I thought I might ask here before spending some money on it because I’m sure there are a lot of startup founders here.
Basically, I’m doing a 1 year gig for a very early stage startup (3 months old) and I’m thinking of taking ONLY (not cash) equity or options as compensation.
But, the trick is I don’t want this to be taxed as income. Makes no sense to pay income tax on something that might be worthless in the future.
Anyone had a similar situation? I read about special treatment for startups and private (non tradable stocks) in Zurich. I’m completely fine to pay taxes at some point in the future if the company is acquired or if there is an liquidity event. Or if it’s options to convert it to real equity at some point.
Dunno, any ideas on what’s the standard (minimum tax upfront) approach?
Maybe it came out wrong but I don’t want cash, I jsut want to make sure that the equity that i get now is not taxed now, but only when sold. Happy to pay taxes when/if i actually make profit on this.
Your compensation replaces an income for which you would be paid monthly. In this case, it will be considered as income by your canton’s tax authorities.
All income from an activity carried out within the framework of an employment relationship, whether governed by private or public law, is taxable, including ancillary income such as compensation for special services, commissions, allowances, seniority bonuses, gratuities, tantièmes, appreciable cash benefits deriving from employee shareholdings and other appreciable cash benefits (art. 17 al. 1 LIFD).
If I were a taxman, I would consider your compensation to be an appreciable cash benefit, and therefore income in the final analysis.
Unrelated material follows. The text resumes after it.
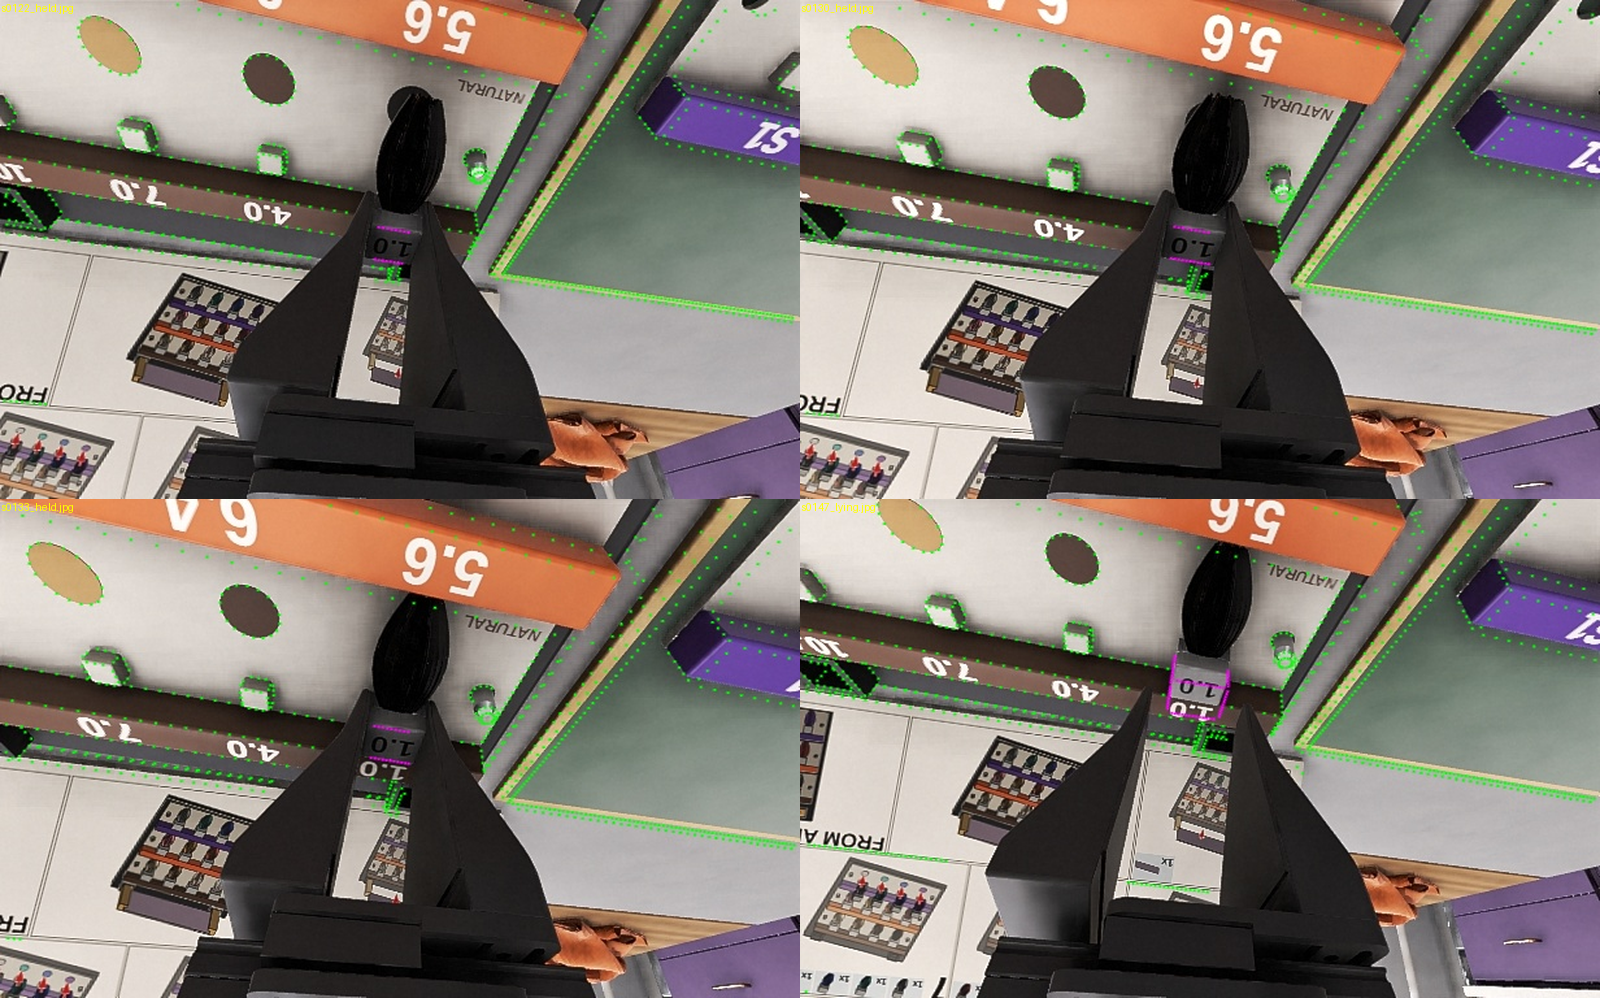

Another way of taxing your compensation would be under the aegis of art. 17a LIFD, The following are considered to be employee shareholdings in the strict sense of the term (a) shares, profit-sharing certificates, participation certificates, company shares and any other shareholdings offered to the employee by the employer, the parent company or another company in the group. (b) Options giving entitlement to the acquisition of the shareholdings referred to in letter a. Expectations of simple cash compensation are considered to be employee shareholdings in the wrong sense of the term.
In fine, it will hard to not consider your compensation as income for the tax authority.
Seems like you’d want a non-genuine participation (taxable when exercising).
(You can’t avoid being taxed, it’s just about when the tax event occurs)
(It’s generally worse because you don’t benefit from tax free capital gain, so especially for a company that has potential it’s not clear it’s the best option. Genuine+enough salary to cover taxes is probably better)
Yeah don’t trust chatgpt, it’s all bogus. Read the pestalozzi article, it’s not so complicated
edit: in general I’d say this might be more interesting than cash only if you 1) strongly believe in the upsides for the company 2) you wouldn’t have access to the company shares otherwise.
(in any case you’ll pay at least the same amount of taxes as if you were paid the FMV at vesting in cash)
You don’t have enough cash to pay proper salaries. So now you pay low salaries to employees but also they have to pay tax on the equity that they received.
That’s my thinking as well. But let’s say you agreed to receive 5K CHF / month for consultancy in equity.
Wouldn’t that mean that that amount is worth “at least” 5K? As far as I understood that’s the amount on which AHV/income tax would be paid.
The problem is then, that you can’t actually sell that equity because it’s an illiquid startup. And potentialy, in the future it’s worth zero. So you basically “bought” 5K CHF worth of potentially worthless stock.
Yes, it’s 5k/month of compensation, and thus taxable income. Whether it’s liquid or not does not matter for income tax (but actually matters for wealth tax).
The way around that is stock options, then you delay the tax event until your exercise them.
But the later you exercise them, the more taxes you pay (presuming the stock value rises of course).
I’m not aware of all the rules, but I assume you can have options with a strike price of 0.
That’s super bad. Why would anyone then take equity only during the startup phase unless they are insane and ultra super buillish on just an idea that’s not even implemented and profitable yet.
We really need some sort of a startup equity relief which would incentive people more.
like i said in my reply, you can reduce the tax value by locking it up for a long time. and also, if you expect the value to go up substantially in the future, you can pay the tax now at the low price (reduce further by lockup) and then sell it tax free later when it is worth a lot.
Anyone taking equity only should indeed be ultra super bullish… regardless of taxation. For employees the equity is a bonus, but you shouldn’t count on it having much value.
I don’t really see why equity should somehow have preferential treatment.
You can already avoid paying the taxes at vest if that’s what you want (making the grant a non-genuine participation, tho as I mentioned it’s not in your interest if you actually believe the company will have massive growth). Lockup period can also reduce the taxable value of the options.
Also the valuation of a startup should actually be fairly low (so taxes should be accordingly low).
There’s also a lot of tax advantages for companies (e.g. deducting more than 100% of R&D work, etc.)